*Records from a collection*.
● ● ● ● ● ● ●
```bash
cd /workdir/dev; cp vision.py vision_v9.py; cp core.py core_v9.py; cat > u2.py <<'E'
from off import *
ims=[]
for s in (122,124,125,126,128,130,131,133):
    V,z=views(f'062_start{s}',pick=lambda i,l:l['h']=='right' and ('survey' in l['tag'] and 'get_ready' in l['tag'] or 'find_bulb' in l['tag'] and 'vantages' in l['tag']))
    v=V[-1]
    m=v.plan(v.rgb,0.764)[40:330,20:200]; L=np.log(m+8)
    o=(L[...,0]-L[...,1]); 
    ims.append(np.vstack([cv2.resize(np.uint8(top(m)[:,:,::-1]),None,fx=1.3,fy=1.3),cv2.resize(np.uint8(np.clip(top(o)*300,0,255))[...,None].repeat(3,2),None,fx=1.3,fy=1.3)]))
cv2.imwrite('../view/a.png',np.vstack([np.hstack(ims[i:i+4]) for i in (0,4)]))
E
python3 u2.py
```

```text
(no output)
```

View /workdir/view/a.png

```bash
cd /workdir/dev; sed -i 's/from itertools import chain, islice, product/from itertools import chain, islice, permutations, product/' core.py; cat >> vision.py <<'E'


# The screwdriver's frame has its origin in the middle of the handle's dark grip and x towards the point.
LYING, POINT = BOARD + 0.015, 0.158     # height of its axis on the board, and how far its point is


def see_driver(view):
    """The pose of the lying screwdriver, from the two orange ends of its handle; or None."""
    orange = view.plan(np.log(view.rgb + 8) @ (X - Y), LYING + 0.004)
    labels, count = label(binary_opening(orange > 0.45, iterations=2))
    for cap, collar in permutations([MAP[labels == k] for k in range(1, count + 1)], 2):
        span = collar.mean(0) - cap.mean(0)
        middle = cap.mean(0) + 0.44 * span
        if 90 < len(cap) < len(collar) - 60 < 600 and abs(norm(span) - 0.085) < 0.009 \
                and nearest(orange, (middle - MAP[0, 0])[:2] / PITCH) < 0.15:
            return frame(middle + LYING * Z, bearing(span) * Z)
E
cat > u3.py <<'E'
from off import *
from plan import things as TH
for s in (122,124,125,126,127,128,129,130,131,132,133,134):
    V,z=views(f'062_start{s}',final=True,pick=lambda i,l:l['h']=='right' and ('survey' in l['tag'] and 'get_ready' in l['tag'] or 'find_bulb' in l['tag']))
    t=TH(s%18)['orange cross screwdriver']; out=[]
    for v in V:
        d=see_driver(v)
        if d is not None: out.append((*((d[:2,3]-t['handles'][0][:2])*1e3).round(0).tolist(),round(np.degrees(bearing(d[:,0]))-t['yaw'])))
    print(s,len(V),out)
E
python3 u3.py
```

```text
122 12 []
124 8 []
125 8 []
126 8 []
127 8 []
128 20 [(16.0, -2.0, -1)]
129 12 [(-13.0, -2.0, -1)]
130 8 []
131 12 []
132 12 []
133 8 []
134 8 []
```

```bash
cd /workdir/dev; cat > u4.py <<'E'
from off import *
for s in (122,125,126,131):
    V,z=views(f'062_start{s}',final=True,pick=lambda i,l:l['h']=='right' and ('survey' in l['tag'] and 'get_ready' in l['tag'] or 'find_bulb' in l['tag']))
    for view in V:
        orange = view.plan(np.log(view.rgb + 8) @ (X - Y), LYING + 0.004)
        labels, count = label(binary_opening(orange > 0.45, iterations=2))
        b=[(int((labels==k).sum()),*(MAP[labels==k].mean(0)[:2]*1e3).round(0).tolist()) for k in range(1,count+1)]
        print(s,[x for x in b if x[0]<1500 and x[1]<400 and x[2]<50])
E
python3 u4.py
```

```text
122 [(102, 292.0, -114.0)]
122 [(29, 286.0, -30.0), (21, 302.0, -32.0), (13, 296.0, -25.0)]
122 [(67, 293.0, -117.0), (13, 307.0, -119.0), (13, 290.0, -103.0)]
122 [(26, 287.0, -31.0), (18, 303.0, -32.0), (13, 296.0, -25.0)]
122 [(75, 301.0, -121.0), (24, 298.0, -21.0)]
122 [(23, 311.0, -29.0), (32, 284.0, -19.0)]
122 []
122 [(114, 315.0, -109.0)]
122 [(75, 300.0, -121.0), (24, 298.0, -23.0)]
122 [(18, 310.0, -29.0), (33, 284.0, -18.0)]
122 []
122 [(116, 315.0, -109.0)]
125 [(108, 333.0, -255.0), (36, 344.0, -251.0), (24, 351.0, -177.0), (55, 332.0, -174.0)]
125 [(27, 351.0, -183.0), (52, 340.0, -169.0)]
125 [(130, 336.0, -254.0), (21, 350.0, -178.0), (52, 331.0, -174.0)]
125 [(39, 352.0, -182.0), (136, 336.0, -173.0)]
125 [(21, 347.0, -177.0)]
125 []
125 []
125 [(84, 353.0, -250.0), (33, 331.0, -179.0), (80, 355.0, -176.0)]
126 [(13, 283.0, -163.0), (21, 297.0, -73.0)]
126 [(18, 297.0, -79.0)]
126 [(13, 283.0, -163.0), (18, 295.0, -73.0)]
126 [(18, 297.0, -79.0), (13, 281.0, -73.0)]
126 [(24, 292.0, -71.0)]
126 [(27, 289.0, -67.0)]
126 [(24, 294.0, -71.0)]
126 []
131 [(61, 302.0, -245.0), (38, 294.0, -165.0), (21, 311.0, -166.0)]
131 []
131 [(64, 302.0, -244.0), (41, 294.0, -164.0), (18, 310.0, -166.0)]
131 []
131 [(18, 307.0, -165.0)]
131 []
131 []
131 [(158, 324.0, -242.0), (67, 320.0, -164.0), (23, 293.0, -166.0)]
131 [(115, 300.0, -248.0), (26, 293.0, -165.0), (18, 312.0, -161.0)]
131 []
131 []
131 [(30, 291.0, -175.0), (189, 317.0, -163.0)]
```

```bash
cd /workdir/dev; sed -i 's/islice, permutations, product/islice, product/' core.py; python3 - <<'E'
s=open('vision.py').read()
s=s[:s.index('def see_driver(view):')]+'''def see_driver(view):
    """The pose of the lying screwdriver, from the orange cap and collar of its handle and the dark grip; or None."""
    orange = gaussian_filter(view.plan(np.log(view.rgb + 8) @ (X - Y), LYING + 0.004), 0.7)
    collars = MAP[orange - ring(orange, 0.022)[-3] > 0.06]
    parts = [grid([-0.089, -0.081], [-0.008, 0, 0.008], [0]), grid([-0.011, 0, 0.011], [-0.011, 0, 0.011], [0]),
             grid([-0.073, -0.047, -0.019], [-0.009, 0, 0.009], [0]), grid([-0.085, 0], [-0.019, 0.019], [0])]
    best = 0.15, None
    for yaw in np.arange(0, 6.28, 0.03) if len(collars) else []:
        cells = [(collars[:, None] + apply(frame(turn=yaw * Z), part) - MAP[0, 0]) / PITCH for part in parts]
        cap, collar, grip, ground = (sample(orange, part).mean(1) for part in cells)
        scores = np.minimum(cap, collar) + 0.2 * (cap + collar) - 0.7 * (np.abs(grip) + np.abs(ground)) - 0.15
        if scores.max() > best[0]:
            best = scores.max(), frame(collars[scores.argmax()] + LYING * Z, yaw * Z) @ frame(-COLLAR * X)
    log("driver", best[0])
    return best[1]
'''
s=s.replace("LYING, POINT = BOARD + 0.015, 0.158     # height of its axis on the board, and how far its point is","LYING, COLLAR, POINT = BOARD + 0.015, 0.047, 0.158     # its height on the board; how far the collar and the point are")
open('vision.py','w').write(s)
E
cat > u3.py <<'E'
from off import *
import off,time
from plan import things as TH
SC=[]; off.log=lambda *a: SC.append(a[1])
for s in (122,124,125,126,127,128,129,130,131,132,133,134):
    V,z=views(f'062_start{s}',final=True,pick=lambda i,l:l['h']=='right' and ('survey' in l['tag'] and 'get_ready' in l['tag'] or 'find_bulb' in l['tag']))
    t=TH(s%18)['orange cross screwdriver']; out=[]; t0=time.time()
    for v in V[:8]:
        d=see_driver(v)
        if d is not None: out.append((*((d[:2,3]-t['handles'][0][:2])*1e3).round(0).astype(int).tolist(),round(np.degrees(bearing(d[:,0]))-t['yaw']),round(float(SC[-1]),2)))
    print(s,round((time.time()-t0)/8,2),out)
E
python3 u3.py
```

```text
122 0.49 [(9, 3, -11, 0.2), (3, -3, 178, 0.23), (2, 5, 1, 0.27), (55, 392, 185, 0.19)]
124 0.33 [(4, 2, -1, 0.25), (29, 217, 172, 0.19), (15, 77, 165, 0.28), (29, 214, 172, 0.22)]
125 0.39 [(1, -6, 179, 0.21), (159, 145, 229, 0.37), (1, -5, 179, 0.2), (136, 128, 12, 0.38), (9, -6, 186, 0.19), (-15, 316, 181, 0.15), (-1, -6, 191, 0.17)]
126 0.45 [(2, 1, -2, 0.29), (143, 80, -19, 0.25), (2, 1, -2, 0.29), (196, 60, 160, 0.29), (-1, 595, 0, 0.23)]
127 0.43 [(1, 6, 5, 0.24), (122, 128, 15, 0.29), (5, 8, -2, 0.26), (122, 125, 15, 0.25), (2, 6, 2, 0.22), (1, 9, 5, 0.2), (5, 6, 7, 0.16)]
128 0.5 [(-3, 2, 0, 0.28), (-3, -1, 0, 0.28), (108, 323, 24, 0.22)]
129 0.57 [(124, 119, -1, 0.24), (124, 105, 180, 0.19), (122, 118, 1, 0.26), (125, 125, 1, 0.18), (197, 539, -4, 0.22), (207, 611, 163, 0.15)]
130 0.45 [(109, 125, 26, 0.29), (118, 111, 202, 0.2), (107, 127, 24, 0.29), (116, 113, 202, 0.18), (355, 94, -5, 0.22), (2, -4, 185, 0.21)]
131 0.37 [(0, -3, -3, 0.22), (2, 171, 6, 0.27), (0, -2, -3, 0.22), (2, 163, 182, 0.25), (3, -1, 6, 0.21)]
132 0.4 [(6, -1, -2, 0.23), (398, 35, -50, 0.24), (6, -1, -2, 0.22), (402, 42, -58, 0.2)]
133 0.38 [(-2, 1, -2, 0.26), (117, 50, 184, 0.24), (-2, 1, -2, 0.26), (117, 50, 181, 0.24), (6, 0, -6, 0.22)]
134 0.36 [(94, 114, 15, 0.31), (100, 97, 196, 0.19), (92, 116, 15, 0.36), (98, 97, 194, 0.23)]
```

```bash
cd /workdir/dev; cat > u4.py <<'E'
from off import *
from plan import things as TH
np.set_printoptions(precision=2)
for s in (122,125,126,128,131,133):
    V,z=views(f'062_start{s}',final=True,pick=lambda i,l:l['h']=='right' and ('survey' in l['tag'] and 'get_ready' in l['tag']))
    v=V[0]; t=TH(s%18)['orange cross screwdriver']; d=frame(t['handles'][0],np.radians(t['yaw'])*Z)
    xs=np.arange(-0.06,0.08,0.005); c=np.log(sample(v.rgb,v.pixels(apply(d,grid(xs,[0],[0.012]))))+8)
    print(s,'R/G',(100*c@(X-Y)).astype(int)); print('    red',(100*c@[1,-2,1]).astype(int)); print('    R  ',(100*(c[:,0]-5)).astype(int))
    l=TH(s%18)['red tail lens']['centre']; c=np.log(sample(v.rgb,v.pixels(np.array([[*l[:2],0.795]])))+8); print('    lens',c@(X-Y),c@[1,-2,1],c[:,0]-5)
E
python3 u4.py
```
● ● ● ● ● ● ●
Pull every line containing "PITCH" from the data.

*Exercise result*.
                and nearest(orange, (middle - MAP[0, 0])[:2] / PITCH) < 0.15:
        cells = [(collars[:, None] + apply(frame(turn=yaw * Z), part) - MAP[0, 0]) / PITCH for part in parts]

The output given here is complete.